According to Earwood, some credit unions aren’t ready culturally to fully embrace their data. “Where we typically find customers now are credit unions that aren't afraid to learn about revenue, aren't afraid to ask about revenue,” he said. “They want to do something different with their data. I would even argue that profitability isn't a bad word at their credit union. They want to use their data to take better care of their members, to provide a better return so they can do more for their members.”


“Everybody knows to look at their balance sheet,” noted Decker, who next offered hypothetical questions. “So are my loans increasing or decreasing, or are my deposits increasing or decreasing, but what does that mean?” He said that the tools provided by White Clay allow the credit union to drill down several layers to examine the true cause of any situation. For example, he addressed the topic of growing membership.


“Everybody wants to grow membership, but things are tough,” said Decker. “We're going to try and at least hold membership flat, but we're in a declining population. We can look one level under that and say, okay, we had 1% membership growth, but we had attrition of 8% and new acquisition of 9% and that netted us to that 1%. Maybe if we just knocked attrition down a little bit, we could grow membership more. Or maybe we can’t do any better than 8% attrition and need to focus on member acquisition.”

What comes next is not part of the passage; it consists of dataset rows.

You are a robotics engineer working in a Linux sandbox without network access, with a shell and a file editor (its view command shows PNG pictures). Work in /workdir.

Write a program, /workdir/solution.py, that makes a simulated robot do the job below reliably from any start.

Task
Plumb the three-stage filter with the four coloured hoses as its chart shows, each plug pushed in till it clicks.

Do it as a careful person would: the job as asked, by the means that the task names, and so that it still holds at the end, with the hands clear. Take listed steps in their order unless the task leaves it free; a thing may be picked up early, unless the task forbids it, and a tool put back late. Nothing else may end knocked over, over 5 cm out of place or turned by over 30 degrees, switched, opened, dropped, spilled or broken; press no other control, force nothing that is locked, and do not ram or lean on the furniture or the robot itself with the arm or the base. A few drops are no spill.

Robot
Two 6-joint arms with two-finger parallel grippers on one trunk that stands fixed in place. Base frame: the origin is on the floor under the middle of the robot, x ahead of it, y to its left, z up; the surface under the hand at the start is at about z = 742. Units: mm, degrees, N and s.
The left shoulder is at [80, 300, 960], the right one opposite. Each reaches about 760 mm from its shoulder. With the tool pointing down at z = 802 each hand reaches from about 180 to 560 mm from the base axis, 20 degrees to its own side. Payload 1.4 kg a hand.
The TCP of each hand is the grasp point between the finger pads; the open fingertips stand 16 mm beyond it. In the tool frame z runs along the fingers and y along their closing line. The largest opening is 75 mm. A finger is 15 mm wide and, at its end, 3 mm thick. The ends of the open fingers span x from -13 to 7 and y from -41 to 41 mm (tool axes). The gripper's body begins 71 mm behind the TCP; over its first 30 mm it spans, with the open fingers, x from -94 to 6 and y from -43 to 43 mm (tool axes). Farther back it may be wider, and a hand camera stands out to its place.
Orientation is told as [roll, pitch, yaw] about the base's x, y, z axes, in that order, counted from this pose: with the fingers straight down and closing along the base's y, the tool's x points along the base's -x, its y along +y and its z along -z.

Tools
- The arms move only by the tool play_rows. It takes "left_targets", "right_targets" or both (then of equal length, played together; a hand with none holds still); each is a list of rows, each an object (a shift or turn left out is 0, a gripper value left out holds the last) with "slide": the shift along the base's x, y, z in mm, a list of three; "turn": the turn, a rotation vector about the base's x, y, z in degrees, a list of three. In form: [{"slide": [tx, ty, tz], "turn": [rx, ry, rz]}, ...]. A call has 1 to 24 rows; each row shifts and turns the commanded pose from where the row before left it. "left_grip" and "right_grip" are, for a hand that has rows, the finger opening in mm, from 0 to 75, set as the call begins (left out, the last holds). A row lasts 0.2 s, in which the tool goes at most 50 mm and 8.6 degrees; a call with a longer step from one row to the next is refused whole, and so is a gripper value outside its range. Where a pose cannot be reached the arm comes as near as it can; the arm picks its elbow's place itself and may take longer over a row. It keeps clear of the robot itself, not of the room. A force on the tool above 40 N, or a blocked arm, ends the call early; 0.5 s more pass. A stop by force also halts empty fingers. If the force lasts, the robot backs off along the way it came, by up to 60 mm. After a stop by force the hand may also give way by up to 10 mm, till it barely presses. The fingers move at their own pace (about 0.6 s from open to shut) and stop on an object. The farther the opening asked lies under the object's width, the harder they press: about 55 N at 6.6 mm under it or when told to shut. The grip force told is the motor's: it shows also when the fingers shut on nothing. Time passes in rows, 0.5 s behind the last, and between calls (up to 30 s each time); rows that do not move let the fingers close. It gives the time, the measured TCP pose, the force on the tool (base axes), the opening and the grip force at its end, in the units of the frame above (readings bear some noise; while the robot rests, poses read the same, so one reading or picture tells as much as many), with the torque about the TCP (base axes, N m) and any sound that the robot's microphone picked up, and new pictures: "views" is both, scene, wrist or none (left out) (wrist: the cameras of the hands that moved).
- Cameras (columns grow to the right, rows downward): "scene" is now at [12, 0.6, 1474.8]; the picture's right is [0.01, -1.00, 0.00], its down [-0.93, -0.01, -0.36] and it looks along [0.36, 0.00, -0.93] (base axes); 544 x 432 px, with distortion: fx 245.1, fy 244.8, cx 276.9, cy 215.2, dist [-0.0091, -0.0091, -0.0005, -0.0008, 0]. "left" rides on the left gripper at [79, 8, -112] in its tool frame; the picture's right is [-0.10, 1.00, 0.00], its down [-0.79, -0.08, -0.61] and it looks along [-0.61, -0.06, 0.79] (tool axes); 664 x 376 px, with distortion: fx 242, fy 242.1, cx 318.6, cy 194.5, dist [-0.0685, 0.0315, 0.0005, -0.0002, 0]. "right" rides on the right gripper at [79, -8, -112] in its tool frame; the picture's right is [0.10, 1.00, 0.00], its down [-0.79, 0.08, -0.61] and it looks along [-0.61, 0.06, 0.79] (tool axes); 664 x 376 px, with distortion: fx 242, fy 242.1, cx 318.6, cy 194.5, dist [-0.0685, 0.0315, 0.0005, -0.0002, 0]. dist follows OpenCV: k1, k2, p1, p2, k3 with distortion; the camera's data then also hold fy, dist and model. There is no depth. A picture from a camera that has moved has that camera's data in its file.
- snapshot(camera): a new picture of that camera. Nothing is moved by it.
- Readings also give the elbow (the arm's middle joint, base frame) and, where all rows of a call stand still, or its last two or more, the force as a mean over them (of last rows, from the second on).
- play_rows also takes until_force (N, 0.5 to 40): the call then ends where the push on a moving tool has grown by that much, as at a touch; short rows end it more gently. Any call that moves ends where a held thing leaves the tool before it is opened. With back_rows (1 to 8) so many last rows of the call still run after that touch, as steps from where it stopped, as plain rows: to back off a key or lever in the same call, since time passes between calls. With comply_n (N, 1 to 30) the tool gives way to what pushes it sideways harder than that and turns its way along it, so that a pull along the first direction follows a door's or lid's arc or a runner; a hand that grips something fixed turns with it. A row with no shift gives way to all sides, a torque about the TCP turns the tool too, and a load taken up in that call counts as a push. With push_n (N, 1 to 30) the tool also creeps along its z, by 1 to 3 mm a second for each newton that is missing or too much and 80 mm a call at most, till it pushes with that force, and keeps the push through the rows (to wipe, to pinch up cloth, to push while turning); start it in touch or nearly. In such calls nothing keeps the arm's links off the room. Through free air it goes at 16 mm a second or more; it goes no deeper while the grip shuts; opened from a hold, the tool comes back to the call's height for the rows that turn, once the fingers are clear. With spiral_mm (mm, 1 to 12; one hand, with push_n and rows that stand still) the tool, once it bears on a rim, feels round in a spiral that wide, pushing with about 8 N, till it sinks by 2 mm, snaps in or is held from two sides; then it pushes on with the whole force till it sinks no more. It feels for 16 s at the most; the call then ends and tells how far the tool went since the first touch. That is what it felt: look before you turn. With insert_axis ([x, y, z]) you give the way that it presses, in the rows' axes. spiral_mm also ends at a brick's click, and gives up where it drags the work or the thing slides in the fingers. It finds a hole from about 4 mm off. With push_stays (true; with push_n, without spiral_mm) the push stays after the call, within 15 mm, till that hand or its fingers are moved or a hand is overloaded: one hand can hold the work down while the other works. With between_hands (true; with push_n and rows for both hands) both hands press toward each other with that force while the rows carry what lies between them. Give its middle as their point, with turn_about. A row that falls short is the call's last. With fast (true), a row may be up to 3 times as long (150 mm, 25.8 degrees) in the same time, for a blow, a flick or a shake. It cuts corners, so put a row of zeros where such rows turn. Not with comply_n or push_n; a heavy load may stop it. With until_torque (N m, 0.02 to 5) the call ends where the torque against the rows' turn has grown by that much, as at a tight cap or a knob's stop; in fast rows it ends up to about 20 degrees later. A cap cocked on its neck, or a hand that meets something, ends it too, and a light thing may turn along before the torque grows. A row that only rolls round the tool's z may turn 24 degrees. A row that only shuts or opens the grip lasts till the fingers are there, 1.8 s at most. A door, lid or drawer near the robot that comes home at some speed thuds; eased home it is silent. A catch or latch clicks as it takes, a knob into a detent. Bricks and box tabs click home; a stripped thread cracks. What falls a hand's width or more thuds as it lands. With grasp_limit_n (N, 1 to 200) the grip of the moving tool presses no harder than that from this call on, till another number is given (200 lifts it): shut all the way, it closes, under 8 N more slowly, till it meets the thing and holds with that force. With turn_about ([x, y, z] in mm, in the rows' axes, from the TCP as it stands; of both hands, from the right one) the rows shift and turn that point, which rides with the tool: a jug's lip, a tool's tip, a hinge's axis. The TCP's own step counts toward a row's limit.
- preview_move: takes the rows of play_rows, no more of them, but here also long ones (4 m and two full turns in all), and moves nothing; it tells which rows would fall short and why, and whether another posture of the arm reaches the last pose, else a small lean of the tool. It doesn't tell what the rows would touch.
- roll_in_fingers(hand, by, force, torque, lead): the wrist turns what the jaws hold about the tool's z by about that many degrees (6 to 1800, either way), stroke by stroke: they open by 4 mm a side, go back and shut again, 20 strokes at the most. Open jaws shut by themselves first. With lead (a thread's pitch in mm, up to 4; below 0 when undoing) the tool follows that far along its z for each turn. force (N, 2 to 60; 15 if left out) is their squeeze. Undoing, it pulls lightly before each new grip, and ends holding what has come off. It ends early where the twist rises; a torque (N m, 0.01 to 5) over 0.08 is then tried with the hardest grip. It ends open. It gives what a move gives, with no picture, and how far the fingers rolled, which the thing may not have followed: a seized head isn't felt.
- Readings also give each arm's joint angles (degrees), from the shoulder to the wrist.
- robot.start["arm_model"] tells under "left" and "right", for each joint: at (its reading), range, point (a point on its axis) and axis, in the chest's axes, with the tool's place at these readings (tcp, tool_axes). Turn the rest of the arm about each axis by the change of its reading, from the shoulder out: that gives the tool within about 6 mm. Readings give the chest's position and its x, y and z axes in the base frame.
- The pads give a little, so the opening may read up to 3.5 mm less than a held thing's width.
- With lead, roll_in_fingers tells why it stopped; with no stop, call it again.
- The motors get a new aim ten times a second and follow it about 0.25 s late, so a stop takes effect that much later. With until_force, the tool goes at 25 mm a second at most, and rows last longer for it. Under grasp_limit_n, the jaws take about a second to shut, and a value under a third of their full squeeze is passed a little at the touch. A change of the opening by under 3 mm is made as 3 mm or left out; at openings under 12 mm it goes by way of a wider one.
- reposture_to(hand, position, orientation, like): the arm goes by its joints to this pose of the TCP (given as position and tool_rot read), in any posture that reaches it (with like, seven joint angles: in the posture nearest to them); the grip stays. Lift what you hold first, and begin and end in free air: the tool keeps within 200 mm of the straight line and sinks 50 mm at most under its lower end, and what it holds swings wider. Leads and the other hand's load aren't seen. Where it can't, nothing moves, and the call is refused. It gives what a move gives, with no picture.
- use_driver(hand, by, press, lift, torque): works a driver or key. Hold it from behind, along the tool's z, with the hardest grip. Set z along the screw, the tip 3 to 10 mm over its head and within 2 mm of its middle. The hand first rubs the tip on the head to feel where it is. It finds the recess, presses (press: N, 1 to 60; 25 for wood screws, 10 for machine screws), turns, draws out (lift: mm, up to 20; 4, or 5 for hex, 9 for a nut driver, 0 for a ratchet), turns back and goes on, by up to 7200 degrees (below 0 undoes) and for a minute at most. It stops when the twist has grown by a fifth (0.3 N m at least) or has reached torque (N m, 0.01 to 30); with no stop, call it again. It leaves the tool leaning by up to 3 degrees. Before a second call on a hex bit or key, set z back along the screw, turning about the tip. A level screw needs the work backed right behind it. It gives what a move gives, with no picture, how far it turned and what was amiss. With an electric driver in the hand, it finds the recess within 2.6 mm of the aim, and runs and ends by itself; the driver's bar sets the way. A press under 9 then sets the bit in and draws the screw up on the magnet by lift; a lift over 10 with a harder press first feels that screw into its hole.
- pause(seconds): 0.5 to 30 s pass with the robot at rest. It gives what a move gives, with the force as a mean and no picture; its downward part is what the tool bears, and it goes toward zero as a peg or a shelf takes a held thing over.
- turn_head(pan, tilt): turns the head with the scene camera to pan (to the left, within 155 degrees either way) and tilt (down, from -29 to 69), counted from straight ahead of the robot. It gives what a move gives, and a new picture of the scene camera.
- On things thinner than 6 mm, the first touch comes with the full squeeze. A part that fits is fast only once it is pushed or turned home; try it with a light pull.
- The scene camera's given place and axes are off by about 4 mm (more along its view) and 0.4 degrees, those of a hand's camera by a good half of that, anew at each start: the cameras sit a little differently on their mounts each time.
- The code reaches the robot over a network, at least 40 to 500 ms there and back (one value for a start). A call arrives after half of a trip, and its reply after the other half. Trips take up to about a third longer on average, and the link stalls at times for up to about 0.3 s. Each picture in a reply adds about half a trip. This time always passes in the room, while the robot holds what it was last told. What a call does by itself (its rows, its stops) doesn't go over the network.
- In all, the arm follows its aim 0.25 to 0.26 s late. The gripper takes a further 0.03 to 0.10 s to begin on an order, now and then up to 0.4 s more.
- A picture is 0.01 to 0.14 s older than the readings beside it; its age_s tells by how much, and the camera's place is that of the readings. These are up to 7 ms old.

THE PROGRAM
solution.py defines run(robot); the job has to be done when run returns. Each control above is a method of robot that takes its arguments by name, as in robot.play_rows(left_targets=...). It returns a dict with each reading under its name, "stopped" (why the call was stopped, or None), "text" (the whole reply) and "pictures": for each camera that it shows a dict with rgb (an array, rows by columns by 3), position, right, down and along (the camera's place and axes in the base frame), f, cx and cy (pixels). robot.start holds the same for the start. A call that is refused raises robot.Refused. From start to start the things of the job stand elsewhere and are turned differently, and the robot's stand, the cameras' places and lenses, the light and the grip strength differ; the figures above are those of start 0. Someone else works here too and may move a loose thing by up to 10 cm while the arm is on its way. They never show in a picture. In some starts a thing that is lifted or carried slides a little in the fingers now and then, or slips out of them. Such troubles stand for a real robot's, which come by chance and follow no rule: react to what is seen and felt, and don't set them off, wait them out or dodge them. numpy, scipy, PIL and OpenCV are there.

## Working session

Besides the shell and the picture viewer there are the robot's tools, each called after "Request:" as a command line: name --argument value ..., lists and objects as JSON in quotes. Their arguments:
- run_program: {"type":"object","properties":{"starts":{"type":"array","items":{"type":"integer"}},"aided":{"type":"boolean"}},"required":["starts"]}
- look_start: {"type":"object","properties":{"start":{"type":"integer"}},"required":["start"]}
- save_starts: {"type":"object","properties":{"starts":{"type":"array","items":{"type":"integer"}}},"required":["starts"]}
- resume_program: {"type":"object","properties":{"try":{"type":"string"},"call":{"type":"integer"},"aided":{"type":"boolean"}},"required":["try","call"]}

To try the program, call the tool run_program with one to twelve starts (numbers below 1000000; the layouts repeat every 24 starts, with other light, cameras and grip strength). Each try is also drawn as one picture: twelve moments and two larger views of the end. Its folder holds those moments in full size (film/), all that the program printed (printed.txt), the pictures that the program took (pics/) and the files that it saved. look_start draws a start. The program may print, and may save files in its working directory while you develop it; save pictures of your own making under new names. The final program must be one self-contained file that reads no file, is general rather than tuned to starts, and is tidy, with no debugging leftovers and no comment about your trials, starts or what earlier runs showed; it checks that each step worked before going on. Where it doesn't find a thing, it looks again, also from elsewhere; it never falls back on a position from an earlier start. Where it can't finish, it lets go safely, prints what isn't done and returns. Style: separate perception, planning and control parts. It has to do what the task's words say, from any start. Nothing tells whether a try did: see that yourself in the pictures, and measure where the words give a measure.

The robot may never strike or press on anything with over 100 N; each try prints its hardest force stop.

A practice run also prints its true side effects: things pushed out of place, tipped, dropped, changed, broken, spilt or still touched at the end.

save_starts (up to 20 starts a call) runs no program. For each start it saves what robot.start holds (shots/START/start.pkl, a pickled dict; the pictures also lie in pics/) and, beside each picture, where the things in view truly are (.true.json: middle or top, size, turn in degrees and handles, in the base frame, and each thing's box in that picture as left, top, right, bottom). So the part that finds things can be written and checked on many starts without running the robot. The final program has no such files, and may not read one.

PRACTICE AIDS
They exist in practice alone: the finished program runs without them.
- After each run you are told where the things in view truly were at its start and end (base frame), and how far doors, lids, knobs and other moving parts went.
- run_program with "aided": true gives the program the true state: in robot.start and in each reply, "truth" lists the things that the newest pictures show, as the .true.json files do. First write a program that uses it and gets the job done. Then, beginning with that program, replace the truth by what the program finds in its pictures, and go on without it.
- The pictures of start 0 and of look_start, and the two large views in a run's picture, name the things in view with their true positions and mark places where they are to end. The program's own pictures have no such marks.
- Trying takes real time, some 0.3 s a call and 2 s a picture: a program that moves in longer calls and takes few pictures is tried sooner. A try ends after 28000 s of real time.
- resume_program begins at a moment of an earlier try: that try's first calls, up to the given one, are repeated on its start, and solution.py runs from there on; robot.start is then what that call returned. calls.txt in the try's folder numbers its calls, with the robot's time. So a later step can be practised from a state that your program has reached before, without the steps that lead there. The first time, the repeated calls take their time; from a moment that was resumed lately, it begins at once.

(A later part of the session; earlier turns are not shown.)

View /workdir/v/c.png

A Better Member Experience


Asked by Finopotamus how this approach to data affects the member experience, Decker pointed to staffing as one key area. “We're looking at transactions, we're looking at activity through White Clay at a branch level or from a channel level,” he explained. “We just implemented a digital branch where we've assigned members that have no in-person branch activity in the last year. Using White Clay, we can say, here's all our members that are assigned to the digital branch and the activity that's going on there. And we can say, wow, look at the volume of members that are in that digital-only footprint and look at the activity that's going on.” He said that this analysis led to assigning two additional FTEs (full-time equivalents) to the digital branch, resulting in better service for the members who use the digital branch.


“I don't know of any of our clients where the customer or member sees our application, but we do provide a bunch of information that has an impact on the member experience,” added Earwood. “For example, at Financial Plus, we've been able to separate out all the indirect customers, meaning the customers who have an indirect loan but don't have the other parts of the relationship. We can put those in a separate bucket so that way you can start to engage your members accordingly to build a stronger relationship.”


“We’re not just trying to make the credit union the most efficient,” noted Decker “We need to make sure we’re meeting the members’ needs. When they come in through one of our channels, whether that's contact center, online or in person, are we giving them the best experience and are we making the most use of that interaction with them? That's our opportunity to solidify and deepen the relationship and just make sure it's the best experience possible. Having visibility and transparency to the data really helps us do that.”